The last section definitely seems to enact narrative and symbolic closure, as the repeating use of ‘song’ becomes ‘soul’ and a peripheral character claims that ‘sin’ is the “lies. O… th white folks… when they made th Bible lie”. It closes with an image of the sun rising for sexual love and consummation.

There is still the indeterminacy of whether “Jesus” is a lie or lied about. Part of the first section titled ‘Esther’ ends with a man, Barlo, whom Esther has spent much of her life obsessed with, recognizing her from a religious fit or trance he underwent when she was a child; at this point Esther suddenly finds Barlo repulsive, and she leaves him and her pursuit of him ,”steps out. There is no air, no street, and the town has completely disappeared”.

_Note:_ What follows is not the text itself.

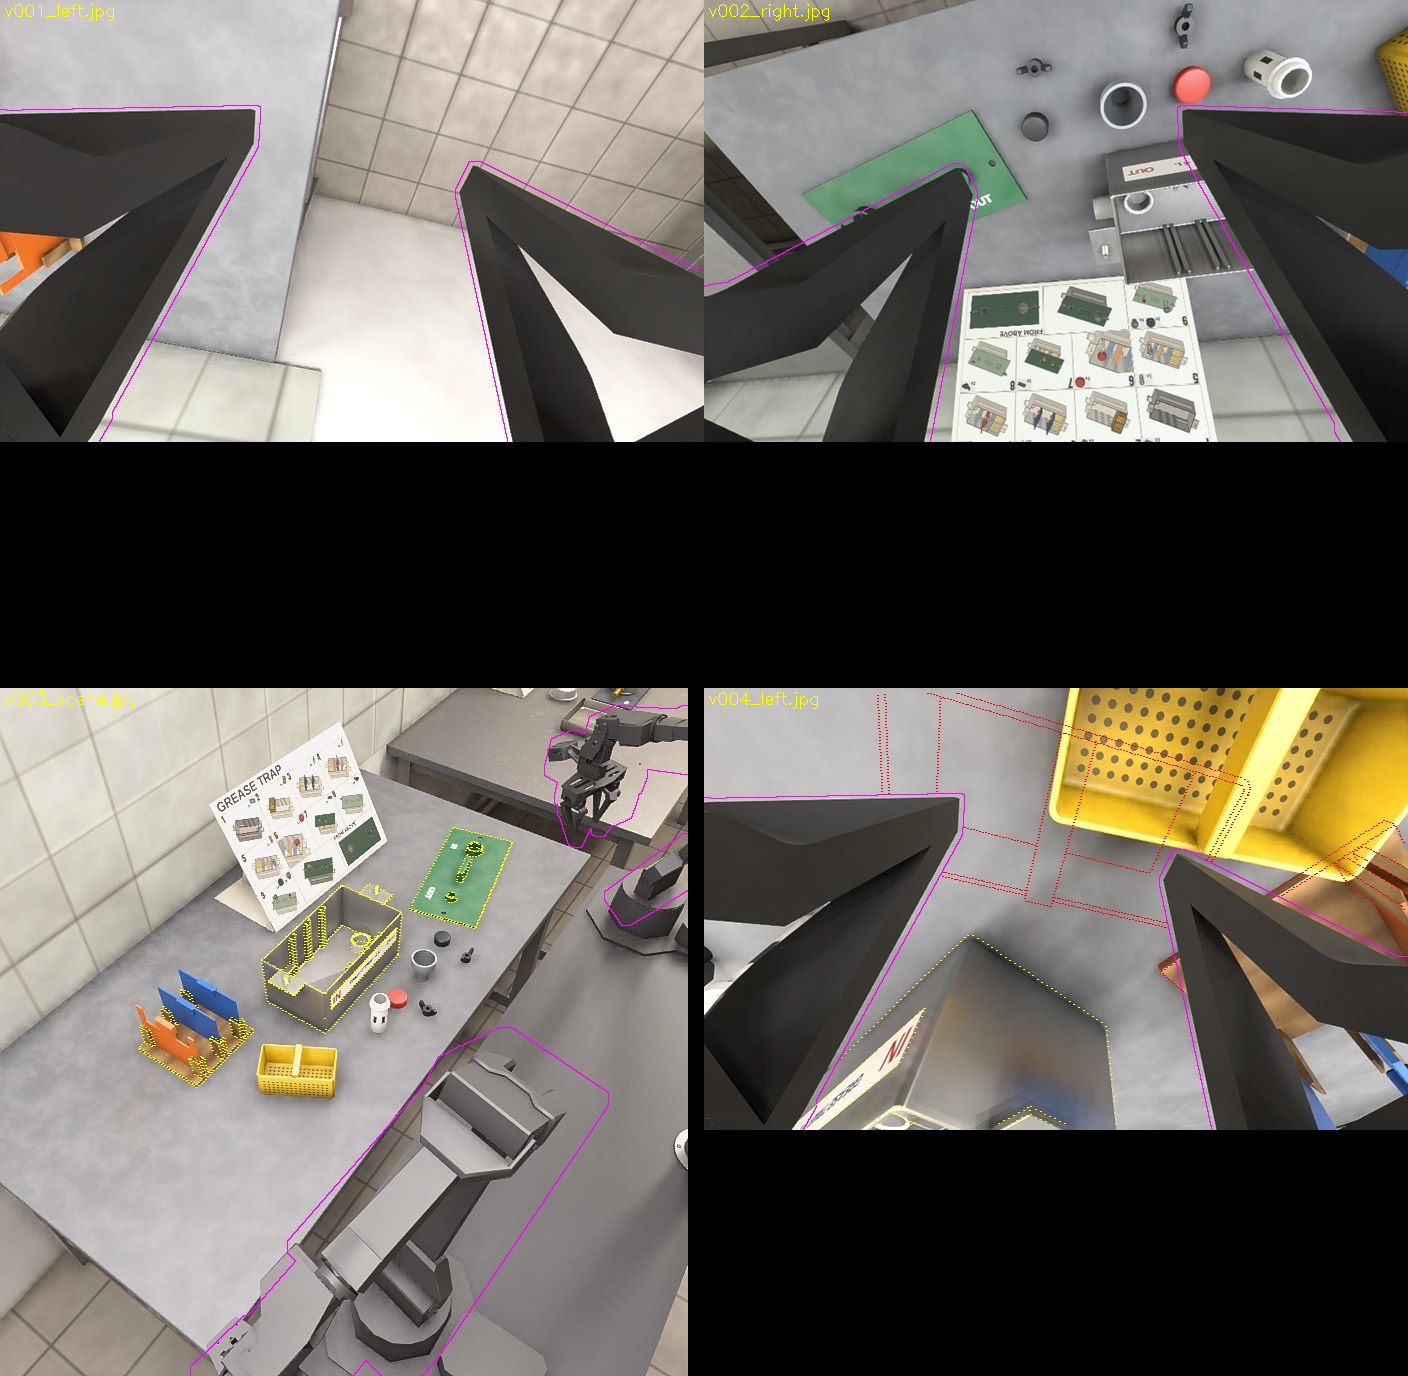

It’s shape / music is not immediately appealing, and its closure frustrated what was a sense of importance for the just mentioned scene and its universality.

However, there are moments to enjoy independent of those narrative tensions, such as the gradually more self conscious use of rich diction, the poetic / universal feel to some of the later lineated poems, and the sense of impermanent / threatened beauty in lives and ways of life (which his letters remarked on), especially the interplay of characters coming to terms with racism: “I came back to tell you, brother, that white faces are the petals of roses. That dark faces are petals of dusk. That I am going out to gather petals” (Bona and Paul).